This is the same failure mode as the persona. It is the average-user problem, now embedded in the weights of a model serving hundreds of millions of people.

There is a further dimension: what researchers are calling the DataSoul Imprint — the hidden layer of archetypal patterns, cultural narratives, and implicit hierarchies embedded in training corpora.[32] AI systems do not merely absorb facts. They absorb the psychological residue of their training data's origins: who was portrayed as protagonist, whose voice carries authority, which moral arcs were rewarded. These patterns crystallize into latent cognitive structures within the model. They are not post-training artifacts. They are pre-training inheritances. Because they are invisible to engineers, they are nearly impossible to correct downstream.[33][34]

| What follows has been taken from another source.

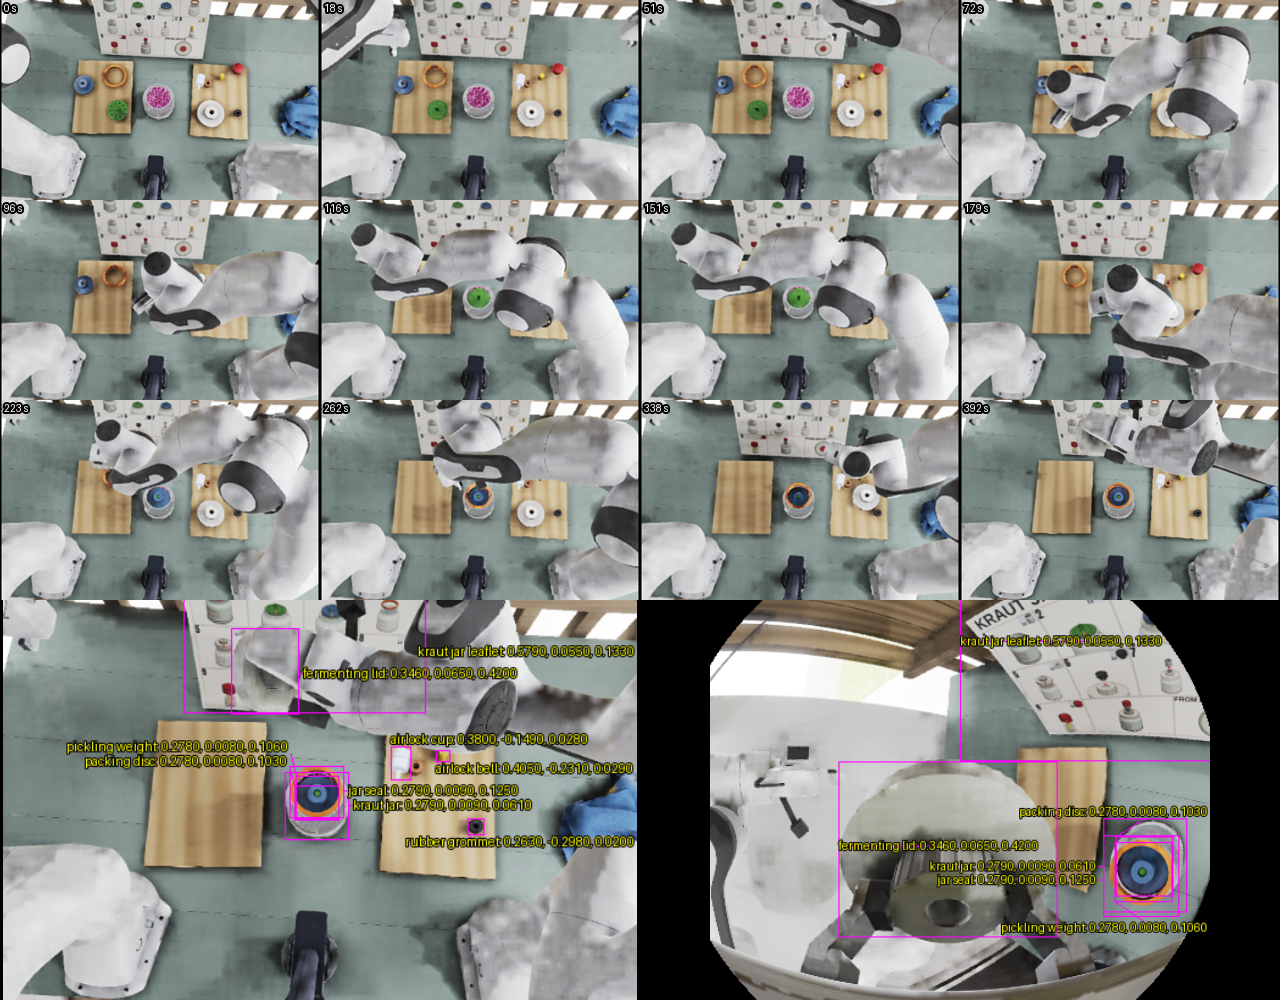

MaxMin-RLHF research demonstrates a 16% improvement in overall win-rates and a 33% improvement for minority cognitive groups when alignment represents diverse human preference distributions — without degrading majority performance. Cognitive diversity in alignment is not a concession. It is an improvement.[30]

A 2026 arXiv paper goes further, arguing that alignment failure is structural, not incidental: AGI systems statistically internalize the full record of human social interaction, including power asymmetries, conflicts, and coercive arrangements.[31] Because human morality is plural, context-dependent, and historically contingent, the notion of a single "universally aligned" AI is ill-defined. Governance approaches must address cognitive and institutional amplification — the way AGI compresses human contradictions at scale.

What Cognitive Experience Design Demands Instead

The answer is not more personas. It is not better demographic segmentation. It is not faster design thinking sprints. It is a disciplinary shift toward problem-space research grounded in interior cognition — and a commitment to building mental model archetypes that can serve as a missing architectural layer in AI training.

Mental model archetypes — derived through rigorous listening sessions, thematic analysis of interior cognition, and the construction of what Indi Young calls the Mental Model Skyline — are behavioral signatures, not demographic profiles.[15][16] They capture how a cluster of humans approaches a shared goal: the cognitive scripts they run, the emotional triggers that shape their responses, the guiding principles they apply, the gaps between what they need and what any existing system provides. Unlike personas, they are grounded in observed interior cognition, not researcher projection. Unlike demographic segments, they cut across age, gender, culture, and income. Unlike average-user constructs, they do not disappear the people at the edges of the distribution.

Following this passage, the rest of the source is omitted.